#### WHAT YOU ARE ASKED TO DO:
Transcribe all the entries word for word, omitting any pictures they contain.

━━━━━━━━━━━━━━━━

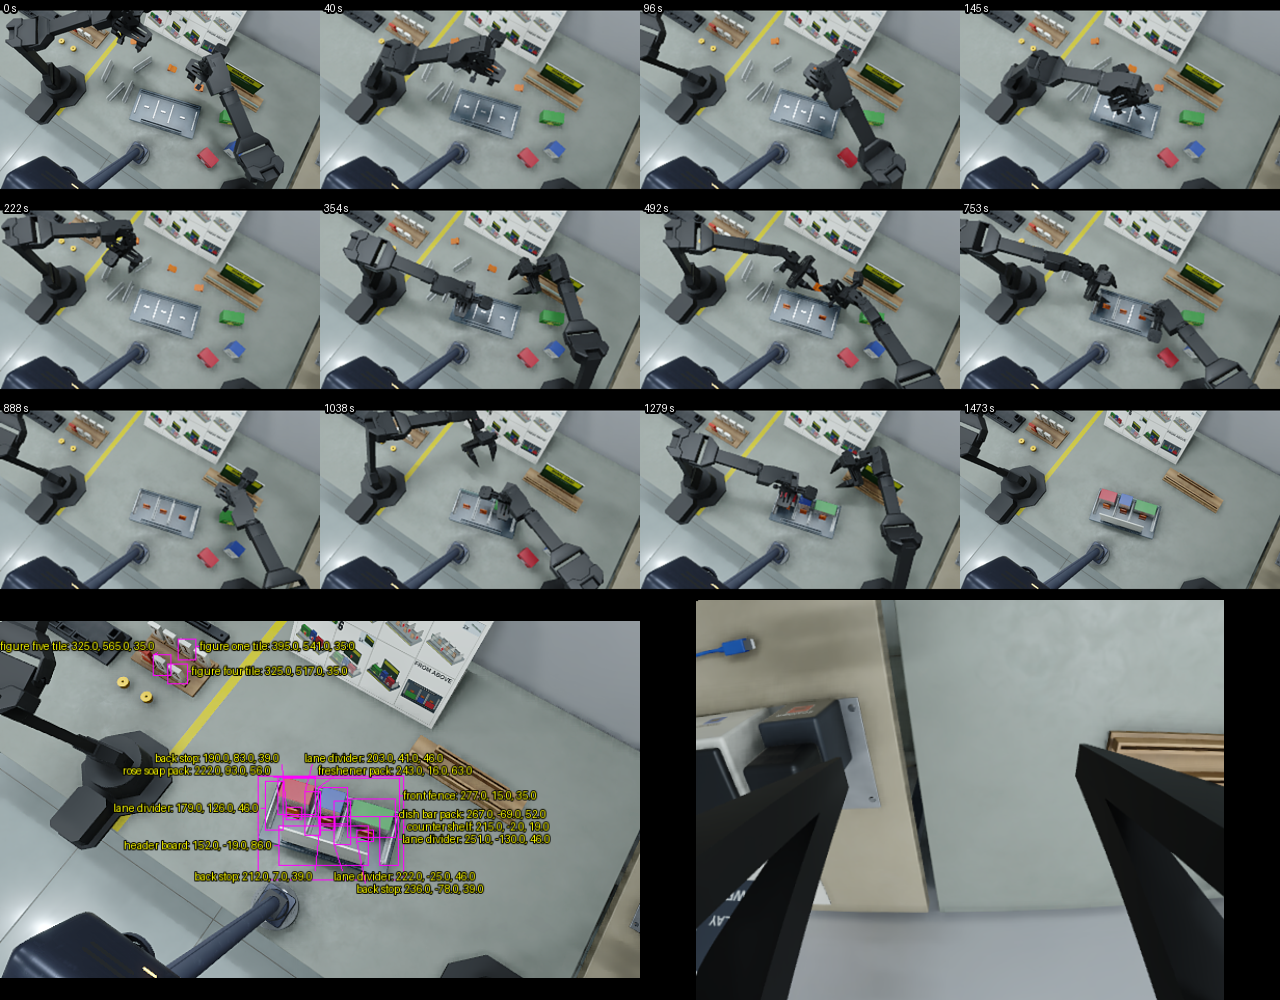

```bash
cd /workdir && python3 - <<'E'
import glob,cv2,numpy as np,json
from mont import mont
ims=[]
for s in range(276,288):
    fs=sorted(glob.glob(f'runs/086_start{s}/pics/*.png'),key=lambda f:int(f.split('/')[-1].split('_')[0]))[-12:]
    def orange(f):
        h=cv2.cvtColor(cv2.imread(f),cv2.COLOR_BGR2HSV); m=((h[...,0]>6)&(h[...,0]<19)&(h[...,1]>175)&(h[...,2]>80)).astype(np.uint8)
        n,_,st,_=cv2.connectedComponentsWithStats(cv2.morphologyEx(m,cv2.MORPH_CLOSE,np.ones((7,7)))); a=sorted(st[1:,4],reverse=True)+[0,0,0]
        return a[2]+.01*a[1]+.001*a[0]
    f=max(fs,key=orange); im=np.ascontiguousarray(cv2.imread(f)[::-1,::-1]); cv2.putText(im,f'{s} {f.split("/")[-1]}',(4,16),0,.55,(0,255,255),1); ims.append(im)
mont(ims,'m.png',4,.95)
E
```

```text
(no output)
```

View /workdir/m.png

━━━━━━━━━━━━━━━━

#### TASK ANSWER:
```bash
cd /workdir && python3 - <<'E'
import glob,cv2,numpy as np,json
from mont import mont
ims=[]
for s in range(276,288):
    fs=sorted(glob.glob(f'runs/086_start{s}/pics/*.png'),key=lambda f:int(f.split('/')[-1].split('_')[0]))[-12:]
    def orange(f):
        h=cv2.cvtColor(cv2.imread(f),cv2.COLOR_BGR2HSV); m=((h[...,0]>6)&(h[...,0]<19)&(h[...,1]>175)&(h[...,2]>80)).astype(np.uint8)
        n,_,st,_=cv2.connectedComponentsWithStats(cv2.morphologyEx(m,cv2.MORPH_CLOSE,np.ones((7,7)))); a=sorted(st[1:,4],reverse=True)+[0,0,0]
        return a[2]+.01*a[1]+.001*a[0]
    f=max(fs,key=orange); im=np.ascontiguousarray(cv2.imread(f)[::-1,::-1]); cv2.putText(im,f'{s} {f.split("/")[-1]}',(4,16),0,.55,(0,255,255),1); ims.append(im)
mont(ims,'m.png',4,.95)
E
```

```text
(no output)
```

View /workdir/m.png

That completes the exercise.